Wise believes that healthcare expenditure should be treated more long-term like a mortgage. “You don’t try to buy a house in a year, you buy it over 25 years,” he notes.

However, he does acknowledge that this payment model needs careful thought as if treatments are not reimbursed, then this may challenge future R&D investment by companies.

Focusing on prevention rather than treatment

As well as moving from treating symptoms to actually curing disease, another core theme of the Pistoia Alliance’s 2030 retrospective report is also transitioning to prevention of disease.

The report predicts that diagnosis in 2030 will be largely determined and improved by artificial intelligence (AI). However, AI and machine learning (ML)’s use in diagnosis will not be fully automated.

Instead, in the example of image analysis given by Wise, AI will assist medical experts, such as histopathologists, and improve outcomes by flagging the interesting or worrying cases. Wise also comments this would help to reduce the labour challenges facing healthcare providers and systems across the world.

Wise also thinks AI could help to speed up genomic analysis and associated diagnosis, which remains expensive, despite reductions in the cost of genomic sequencing itself.

AI’s increasing role in diagnosis may shift the role of physicians into being more like patient educators, responding to what the AI systems conclude, according to the report.

Another element of progress predicted for 2030 is liquid next generation sequencing to allow for better screening of cancer patients. Wise explains that “being able to sequence circulating tumour DNA would be useful because it allows for the understanding of the heterogeneity of cancer tumours”, which cannot be done by standard biopsies of single tumours.

He argues “If we start including this analysis into typical tests at GP surgeries, think of the cancers that will be picked up early”, which contributes to the “probability of turning cancer into a manageable disease in 2030” and becoming more like HIV, which is no longer considered a death sentence as it once was.

Real-world data: empowering patients, but need to alleviate privacy concerns

The Pistoia Alliance 2030 report focuses on real-world data as a patient centricity-focused innovation as it allows for more efficient clinical trials and fully connected healthcare systems.

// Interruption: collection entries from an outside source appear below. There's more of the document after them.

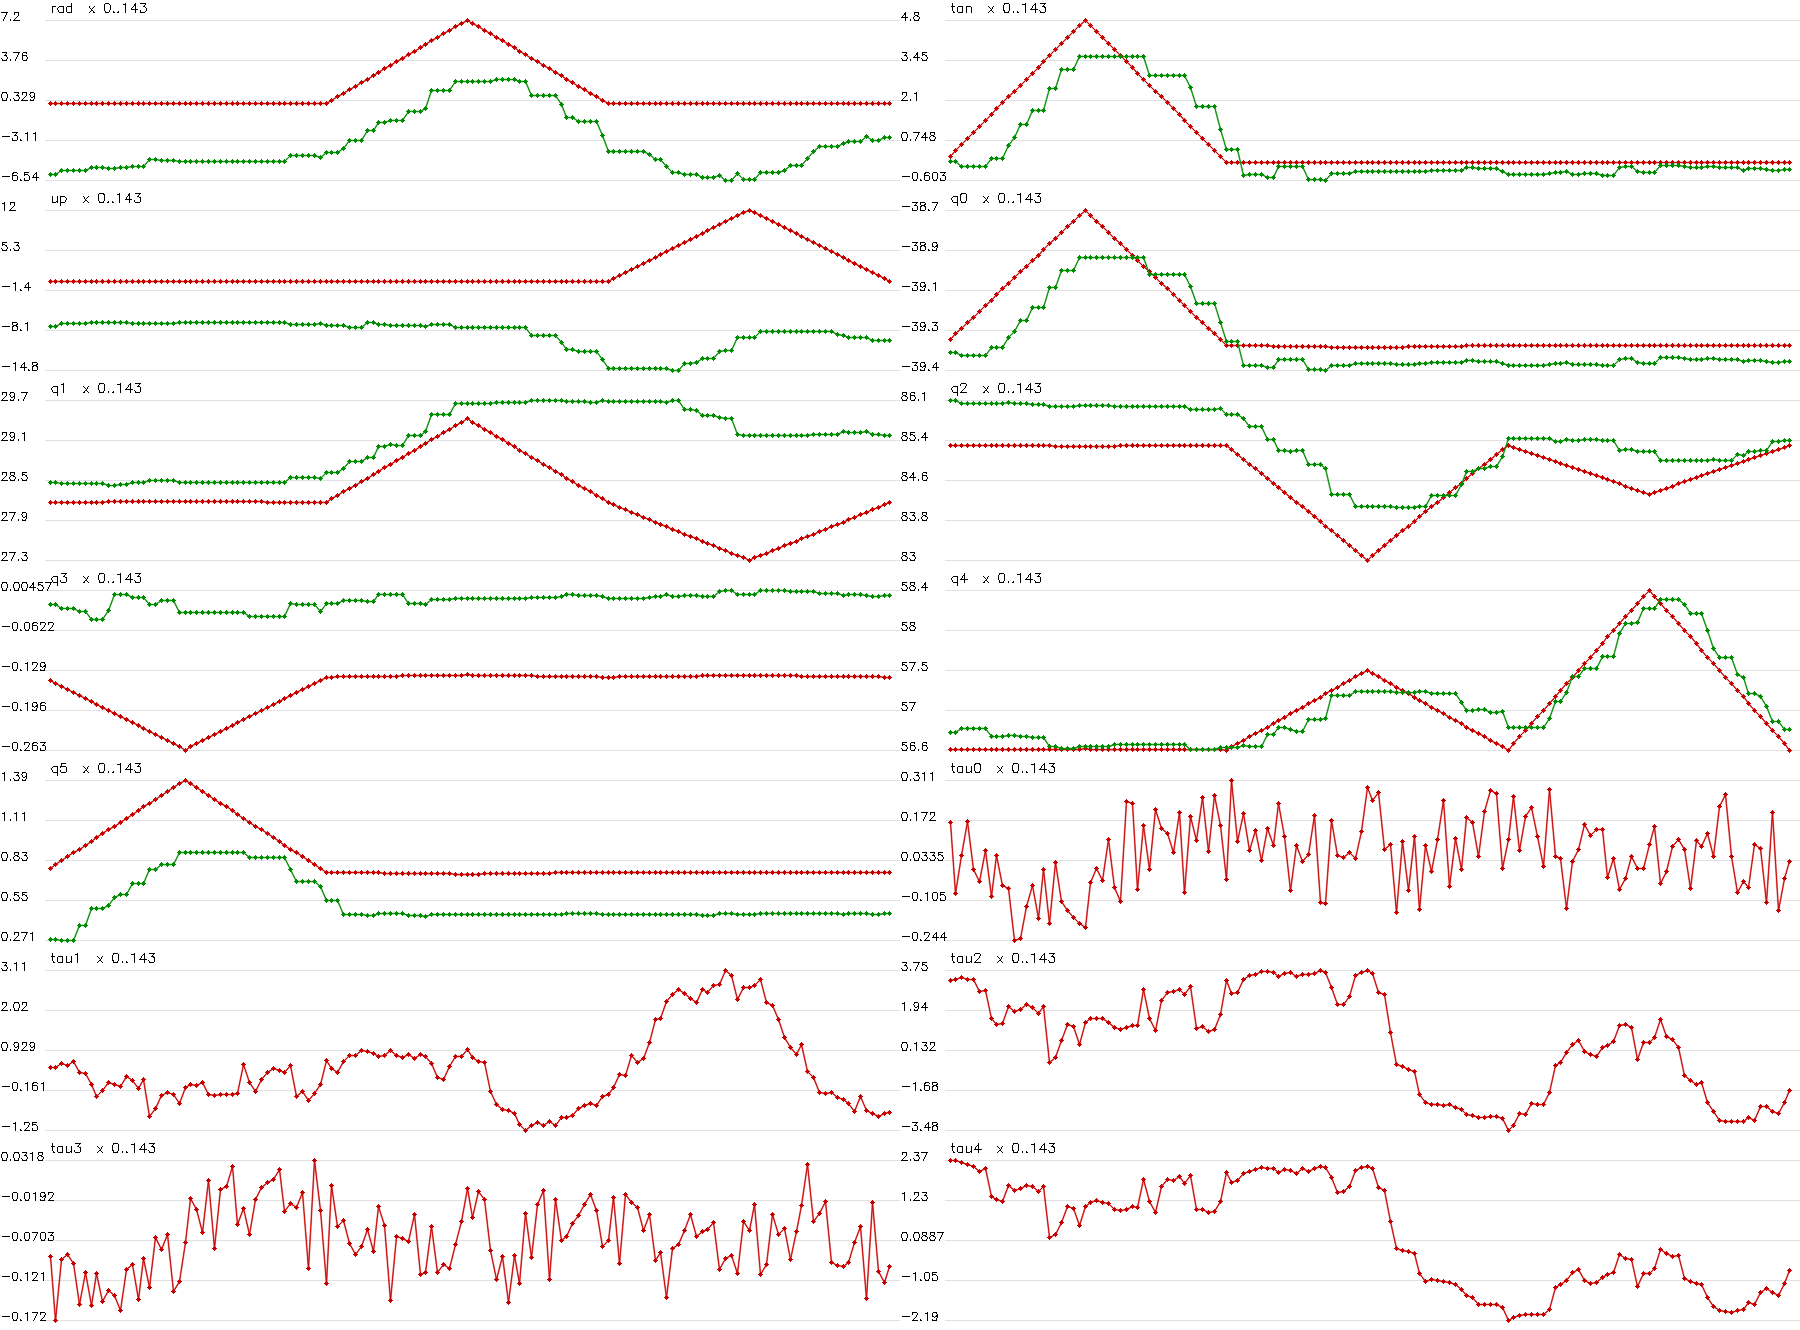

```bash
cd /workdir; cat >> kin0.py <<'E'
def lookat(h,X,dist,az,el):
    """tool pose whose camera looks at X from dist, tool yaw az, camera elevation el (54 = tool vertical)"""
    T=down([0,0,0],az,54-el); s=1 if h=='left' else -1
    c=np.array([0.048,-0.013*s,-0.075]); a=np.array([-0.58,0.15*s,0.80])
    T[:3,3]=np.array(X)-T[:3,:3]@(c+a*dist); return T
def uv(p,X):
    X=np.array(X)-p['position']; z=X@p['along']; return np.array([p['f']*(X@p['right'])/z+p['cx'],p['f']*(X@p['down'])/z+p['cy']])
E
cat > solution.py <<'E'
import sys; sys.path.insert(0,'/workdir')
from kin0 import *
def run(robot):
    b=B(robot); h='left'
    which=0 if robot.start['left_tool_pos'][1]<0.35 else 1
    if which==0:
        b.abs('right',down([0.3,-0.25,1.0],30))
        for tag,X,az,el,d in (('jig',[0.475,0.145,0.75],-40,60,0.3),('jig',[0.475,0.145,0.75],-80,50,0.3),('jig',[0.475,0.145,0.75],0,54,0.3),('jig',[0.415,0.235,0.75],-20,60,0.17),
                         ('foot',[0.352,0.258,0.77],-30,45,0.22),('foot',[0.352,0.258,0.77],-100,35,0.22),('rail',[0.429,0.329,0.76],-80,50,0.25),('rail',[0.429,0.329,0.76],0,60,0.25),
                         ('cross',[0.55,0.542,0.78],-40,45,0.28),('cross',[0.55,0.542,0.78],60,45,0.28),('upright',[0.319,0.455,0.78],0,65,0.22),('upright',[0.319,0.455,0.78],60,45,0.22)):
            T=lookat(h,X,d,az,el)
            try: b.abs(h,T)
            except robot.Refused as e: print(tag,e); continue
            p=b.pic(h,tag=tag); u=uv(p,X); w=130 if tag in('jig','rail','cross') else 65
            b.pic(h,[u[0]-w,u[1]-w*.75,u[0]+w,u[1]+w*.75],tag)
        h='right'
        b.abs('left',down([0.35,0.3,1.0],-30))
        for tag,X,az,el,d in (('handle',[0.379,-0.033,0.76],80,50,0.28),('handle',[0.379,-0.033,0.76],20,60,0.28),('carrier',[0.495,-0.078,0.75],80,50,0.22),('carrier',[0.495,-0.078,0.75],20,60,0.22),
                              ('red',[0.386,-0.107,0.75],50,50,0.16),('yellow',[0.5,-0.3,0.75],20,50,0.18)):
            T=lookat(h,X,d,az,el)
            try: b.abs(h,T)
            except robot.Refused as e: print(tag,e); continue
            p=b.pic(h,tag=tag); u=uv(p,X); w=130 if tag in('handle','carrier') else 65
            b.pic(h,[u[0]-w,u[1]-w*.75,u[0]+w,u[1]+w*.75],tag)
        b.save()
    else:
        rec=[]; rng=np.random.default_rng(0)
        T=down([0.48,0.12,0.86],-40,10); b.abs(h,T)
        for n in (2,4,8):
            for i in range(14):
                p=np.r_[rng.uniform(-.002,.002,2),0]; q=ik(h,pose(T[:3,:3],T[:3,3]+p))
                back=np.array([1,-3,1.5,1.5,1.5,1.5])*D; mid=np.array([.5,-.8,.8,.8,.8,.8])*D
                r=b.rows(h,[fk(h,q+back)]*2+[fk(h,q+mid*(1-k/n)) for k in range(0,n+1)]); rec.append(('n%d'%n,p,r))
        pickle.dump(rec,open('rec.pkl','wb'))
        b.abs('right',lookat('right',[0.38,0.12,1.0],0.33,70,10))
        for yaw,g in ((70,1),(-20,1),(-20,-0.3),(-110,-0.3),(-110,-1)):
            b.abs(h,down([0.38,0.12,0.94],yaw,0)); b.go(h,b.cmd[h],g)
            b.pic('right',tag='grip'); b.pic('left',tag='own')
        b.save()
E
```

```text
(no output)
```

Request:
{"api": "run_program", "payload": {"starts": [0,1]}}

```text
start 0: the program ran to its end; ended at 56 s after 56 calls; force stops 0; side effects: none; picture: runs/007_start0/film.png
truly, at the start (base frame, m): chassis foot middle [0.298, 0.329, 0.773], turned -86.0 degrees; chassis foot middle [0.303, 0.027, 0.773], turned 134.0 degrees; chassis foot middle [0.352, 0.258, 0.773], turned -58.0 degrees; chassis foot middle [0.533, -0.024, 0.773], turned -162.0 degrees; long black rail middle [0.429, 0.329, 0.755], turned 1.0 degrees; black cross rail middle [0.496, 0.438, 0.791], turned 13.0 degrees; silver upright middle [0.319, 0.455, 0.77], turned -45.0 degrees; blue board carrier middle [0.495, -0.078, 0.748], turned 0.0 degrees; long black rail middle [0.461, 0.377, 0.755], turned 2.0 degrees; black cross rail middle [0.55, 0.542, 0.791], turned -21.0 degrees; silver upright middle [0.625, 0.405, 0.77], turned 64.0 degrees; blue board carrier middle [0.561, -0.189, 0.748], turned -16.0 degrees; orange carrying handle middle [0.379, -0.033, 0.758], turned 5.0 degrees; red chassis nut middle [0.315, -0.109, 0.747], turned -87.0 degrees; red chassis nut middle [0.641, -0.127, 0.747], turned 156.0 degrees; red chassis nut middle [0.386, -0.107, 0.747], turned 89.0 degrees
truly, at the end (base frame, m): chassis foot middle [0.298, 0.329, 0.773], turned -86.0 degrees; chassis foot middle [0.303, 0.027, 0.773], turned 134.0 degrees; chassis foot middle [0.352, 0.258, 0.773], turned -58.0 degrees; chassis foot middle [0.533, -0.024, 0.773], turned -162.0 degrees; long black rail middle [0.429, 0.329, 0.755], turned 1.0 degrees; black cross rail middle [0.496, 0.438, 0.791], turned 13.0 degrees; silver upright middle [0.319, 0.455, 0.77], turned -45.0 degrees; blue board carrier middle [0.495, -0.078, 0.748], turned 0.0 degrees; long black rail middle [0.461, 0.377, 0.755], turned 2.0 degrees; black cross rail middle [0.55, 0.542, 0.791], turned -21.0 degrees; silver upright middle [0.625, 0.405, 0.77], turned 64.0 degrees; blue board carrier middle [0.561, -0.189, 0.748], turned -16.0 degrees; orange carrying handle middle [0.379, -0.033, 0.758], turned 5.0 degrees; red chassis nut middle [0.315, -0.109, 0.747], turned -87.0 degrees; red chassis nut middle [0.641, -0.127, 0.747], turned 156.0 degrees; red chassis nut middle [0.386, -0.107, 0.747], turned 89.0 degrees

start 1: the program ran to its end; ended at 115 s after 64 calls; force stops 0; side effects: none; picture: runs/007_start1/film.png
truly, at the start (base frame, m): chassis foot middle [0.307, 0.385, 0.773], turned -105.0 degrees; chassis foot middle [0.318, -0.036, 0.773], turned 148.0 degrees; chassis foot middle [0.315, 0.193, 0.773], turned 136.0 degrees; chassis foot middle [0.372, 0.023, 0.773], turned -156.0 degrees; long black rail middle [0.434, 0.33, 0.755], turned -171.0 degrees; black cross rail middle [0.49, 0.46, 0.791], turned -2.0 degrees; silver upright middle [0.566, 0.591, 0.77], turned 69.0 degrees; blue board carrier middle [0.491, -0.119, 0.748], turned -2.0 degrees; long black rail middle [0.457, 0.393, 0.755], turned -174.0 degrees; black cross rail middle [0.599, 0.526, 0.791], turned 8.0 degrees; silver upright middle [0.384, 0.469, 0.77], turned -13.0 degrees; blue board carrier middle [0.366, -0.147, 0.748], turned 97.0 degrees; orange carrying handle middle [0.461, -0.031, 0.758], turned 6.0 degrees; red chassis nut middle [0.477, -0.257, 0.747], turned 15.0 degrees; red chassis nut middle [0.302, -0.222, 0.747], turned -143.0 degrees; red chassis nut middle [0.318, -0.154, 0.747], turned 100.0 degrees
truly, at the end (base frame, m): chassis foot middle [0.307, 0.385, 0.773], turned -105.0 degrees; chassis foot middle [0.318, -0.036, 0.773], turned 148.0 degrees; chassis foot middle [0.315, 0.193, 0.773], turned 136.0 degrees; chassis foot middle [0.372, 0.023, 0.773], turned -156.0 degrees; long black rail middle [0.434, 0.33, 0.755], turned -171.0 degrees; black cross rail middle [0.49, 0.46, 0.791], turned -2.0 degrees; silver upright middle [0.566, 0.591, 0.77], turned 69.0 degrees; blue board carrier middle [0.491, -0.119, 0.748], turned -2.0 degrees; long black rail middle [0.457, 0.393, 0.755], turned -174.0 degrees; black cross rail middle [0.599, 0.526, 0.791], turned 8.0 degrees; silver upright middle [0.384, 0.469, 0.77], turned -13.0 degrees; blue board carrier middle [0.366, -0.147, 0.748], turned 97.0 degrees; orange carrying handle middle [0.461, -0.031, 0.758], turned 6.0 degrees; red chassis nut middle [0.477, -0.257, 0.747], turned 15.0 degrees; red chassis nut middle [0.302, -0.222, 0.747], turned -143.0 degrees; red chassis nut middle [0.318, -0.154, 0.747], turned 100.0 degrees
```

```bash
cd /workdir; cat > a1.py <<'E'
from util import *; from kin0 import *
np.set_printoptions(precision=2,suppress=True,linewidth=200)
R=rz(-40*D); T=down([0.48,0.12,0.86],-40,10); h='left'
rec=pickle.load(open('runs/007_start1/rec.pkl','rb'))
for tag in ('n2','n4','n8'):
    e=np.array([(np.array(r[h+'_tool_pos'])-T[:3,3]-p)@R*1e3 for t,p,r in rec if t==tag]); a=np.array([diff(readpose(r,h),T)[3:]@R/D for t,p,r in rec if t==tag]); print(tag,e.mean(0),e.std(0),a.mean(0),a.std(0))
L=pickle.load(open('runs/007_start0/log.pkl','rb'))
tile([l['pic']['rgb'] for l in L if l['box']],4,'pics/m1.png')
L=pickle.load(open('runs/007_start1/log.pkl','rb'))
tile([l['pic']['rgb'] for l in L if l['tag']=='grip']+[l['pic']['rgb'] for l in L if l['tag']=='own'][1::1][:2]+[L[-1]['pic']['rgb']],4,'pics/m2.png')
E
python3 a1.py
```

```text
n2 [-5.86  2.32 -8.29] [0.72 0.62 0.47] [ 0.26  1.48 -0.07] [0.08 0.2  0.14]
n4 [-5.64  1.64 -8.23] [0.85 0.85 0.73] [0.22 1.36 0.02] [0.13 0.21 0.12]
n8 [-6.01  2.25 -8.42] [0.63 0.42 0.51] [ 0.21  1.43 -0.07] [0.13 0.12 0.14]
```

In the clinical trial space, the report predicts more data will be collected both within and outside the study sites from wearables and other digital solutions, thereby simplifying the patient’s clinical trial experience.

However, an increase in real world data collection and use is already causing concerns about patient privacy. Wise emphasises the need for life science stakeholders to “get the contract with society right” and “make sure the public understand that exploiting national health data [for instance] is a good thing and why”. People are often nervous and suspicious of pharma companies and their potential misuse of sensitive health data.

The report hopes that storing patient data into blockchain-enabled databases will improve security, as well as the ability to share this data to appropriate parties with the patient’s consent.

Wise notes that this sharing of medical data must be based on commonly agreed regulatory standards. A similar standards-focused approach about the clinical usefulness of real-world data will also help regulators as they continue to adapt their health technology assessment procedures, something the report views as likely to improve by 2030, although the rate of change continues to outpace the regulators’ response.